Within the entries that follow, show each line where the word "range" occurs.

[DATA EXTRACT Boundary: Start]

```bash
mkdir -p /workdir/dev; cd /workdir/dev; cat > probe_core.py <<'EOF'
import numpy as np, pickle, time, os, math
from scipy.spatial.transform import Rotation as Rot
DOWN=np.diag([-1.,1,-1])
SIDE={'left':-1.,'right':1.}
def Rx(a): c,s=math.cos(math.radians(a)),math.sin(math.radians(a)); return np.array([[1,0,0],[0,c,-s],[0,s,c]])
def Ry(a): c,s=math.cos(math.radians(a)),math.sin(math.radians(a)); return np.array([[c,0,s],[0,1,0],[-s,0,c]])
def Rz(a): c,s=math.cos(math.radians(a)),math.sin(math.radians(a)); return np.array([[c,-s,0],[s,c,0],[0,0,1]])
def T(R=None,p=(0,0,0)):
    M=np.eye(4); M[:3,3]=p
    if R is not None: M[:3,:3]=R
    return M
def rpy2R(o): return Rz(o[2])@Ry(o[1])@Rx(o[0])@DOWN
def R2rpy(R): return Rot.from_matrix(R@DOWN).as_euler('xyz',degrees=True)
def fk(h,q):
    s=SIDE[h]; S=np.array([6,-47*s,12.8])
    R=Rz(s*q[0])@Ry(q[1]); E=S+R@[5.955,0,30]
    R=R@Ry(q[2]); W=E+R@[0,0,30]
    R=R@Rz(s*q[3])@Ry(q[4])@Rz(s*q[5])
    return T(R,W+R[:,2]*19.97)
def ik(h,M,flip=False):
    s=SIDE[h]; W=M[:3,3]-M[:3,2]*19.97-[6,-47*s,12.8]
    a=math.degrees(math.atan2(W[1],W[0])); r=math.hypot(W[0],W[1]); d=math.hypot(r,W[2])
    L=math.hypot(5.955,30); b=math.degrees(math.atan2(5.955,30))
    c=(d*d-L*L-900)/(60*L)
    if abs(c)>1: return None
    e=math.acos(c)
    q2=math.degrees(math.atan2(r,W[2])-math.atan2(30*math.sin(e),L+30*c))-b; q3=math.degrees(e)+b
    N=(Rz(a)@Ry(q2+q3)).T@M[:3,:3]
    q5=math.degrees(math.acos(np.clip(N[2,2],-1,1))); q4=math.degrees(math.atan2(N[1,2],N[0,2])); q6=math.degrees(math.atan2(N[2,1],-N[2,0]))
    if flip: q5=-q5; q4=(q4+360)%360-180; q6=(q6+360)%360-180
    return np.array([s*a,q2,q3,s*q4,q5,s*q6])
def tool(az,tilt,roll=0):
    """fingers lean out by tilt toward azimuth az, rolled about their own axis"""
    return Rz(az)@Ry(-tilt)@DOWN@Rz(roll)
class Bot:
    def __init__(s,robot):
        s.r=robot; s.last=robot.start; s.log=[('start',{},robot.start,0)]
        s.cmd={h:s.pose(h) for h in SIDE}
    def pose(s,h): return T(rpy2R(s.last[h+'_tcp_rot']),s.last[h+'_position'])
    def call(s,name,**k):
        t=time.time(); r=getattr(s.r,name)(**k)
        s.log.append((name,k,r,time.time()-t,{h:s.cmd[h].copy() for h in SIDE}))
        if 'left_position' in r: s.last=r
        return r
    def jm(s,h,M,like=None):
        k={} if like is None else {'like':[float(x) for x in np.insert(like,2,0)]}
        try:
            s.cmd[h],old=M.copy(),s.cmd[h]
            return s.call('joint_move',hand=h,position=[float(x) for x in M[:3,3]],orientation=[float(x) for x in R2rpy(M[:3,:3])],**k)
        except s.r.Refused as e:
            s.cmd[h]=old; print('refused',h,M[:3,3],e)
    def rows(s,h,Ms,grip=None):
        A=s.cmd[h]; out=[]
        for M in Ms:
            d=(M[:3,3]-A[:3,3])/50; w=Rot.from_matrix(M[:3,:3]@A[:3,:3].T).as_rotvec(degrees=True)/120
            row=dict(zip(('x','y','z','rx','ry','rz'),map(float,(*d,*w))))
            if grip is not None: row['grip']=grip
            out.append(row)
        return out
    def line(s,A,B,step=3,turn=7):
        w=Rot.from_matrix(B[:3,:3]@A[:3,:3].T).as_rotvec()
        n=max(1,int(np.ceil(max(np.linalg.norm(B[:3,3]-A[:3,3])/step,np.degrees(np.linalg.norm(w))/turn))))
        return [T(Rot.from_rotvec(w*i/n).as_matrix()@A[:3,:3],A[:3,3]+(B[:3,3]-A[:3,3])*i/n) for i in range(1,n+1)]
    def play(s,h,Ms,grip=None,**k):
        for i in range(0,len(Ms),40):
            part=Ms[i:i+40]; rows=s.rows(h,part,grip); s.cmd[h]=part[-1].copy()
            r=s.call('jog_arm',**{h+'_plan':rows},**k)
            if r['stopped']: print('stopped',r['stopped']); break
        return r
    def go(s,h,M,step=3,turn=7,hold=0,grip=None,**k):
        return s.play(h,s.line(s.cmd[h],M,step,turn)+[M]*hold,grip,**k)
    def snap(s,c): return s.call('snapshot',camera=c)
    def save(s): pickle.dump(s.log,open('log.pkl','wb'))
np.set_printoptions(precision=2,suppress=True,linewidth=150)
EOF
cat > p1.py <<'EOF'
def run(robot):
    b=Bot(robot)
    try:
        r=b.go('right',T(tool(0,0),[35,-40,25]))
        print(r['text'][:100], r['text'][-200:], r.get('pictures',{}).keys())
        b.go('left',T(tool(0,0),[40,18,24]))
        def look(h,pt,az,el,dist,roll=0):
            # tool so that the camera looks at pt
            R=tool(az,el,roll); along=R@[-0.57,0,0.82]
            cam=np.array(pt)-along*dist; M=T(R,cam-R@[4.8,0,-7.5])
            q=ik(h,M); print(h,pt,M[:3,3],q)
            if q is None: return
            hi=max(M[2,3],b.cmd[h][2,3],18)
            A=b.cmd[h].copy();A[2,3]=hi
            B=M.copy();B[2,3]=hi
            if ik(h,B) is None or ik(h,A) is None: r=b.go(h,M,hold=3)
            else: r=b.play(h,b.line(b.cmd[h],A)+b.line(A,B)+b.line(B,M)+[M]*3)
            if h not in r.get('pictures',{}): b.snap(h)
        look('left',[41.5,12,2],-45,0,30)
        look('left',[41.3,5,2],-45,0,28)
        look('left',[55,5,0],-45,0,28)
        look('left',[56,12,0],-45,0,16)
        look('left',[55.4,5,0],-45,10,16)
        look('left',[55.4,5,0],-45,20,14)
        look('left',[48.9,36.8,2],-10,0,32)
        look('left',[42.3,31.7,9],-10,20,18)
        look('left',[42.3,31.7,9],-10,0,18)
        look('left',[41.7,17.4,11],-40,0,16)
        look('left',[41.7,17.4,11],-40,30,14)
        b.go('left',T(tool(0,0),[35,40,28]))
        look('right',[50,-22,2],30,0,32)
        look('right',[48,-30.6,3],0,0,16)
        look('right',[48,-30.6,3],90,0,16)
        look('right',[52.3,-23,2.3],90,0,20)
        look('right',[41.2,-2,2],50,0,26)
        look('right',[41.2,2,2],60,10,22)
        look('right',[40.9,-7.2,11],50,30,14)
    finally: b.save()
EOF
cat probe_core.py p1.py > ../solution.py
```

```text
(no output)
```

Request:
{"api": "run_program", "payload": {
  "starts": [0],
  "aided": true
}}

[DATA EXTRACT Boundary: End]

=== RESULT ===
        return [T(Rot.from_rotvec(w*i/n).as_matrix()@A[:3,:3],A[:3,3]+(B[:3,3]-A[:3,3])*i/n) for i in range(1,n+1)]
        for i in range(0,len(Ms),40):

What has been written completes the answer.